Although bwin.party isn’t naming names, analysts in the gaming world are actively trying to identify the Gibraltar company’s new Pennsylvania friend.

While Sheldon Adelson‘s Sands Casino Resort Bethlehem can be eliminated from the list due to its owner’s anti-online gambling positions and championing of RAWA, 11 other potential matches remain. Atop the pool of viable partners is the Parx Casino, a venue just north of downtown Philadelphia, and one that is the state’s most profitable gambling location.

To add further fuel to the speculation fire, Teufelberger said last year that if bwin would enter Pennsylvania, it would have to be with “one of the state’s leading casinos.”

Of the 12 casinos, Adelson’s Sands and Parx routinely double the revenue earnings of the other 10 venues combined. With Sands off the table, Parx is unquestionably the most financially strong option in Pennsylvania, with a 60-table poker room, 140 live table games, and 3,500 slot machines.

The World Poker Tour (WPT), under the auspices of bwin.party, has also held live tournaments at Parx in recent years, meaning a relationship is already in place between the two companies.

Of course, nothing is a done deal in business, and that especially holds true for the gambling industry.
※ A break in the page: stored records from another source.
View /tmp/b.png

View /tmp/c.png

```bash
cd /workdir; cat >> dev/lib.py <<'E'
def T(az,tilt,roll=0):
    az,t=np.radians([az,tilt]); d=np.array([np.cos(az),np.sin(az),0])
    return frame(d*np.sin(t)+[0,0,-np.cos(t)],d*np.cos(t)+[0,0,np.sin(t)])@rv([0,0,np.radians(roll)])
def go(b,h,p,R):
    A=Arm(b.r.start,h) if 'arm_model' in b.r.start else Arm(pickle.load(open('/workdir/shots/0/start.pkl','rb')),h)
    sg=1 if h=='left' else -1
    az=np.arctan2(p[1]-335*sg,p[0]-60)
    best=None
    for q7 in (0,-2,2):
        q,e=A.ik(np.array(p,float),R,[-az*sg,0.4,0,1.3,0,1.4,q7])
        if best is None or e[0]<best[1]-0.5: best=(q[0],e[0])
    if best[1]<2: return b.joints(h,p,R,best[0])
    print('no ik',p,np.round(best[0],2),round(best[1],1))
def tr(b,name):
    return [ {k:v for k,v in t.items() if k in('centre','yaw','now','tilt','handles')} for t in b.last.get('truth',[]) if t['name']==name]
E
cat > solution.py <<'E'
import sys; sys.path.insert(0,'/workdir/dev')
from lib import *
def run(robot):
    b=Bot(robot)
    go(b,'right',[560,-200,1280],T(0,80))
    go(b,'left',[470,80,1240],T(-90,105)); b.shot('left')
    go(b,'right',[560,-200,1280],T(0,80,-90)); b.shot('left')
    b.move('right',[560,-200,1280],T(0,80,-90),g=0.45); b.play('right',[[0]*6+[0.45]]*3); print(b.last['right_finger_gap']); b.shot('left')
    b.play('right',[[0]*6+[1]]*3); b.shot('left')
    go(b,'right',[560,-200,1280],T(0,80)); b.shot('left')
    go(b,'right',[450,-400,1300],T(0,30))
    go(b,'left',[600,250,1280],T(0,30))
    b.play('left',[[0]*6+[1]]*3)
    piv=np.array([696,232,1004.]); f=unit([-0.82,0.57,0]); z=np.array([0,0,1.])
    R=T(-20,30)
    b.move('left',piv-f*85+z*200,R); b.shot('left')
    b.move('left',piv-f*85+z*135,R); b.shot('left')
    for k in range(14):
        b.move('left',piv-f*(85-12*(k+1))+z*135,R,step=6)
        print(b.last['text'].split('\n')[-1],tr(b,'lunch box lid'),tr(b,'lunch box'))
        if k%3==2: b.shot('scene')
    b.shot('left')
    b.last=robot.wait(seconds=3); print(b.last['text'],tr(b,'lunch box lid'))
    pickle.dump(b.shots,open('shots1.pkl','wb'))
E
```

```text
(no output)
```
Pittsburgh’s Rivers Casino and Philly’s SugarHouse Casino are additional candidates since the same company, Rush Street Gaming, owns both of them.

A bwin.party agreement would give partypoker.com a two-casino partnership, bringing the all-important player liquidity model to the hypothetical deal.

Pennsylvania Needs Money

Four casinos in New Jersey’s Atlantic City closed in 2014, a fate that Pennsylvania seems to be approaching if change isn’t implemented quickly. Revenues from Keystone State casinos continue to decline, as new venues in neighboring states, such as the Maryland Live! complex, divert wagers away from its borders.

According to economic studies, Pennsylvania could increase gambling revenues by as much as $300 million each year if it legalizes online gaming and poker. With newly minted Governor Tom Wolf proposing a $78.6 billion budget, an increase of $6.8 billion that comes with reduced property taxes for lower and middle-income families, lawmakers will likely be scurrying to find additional revenue streams.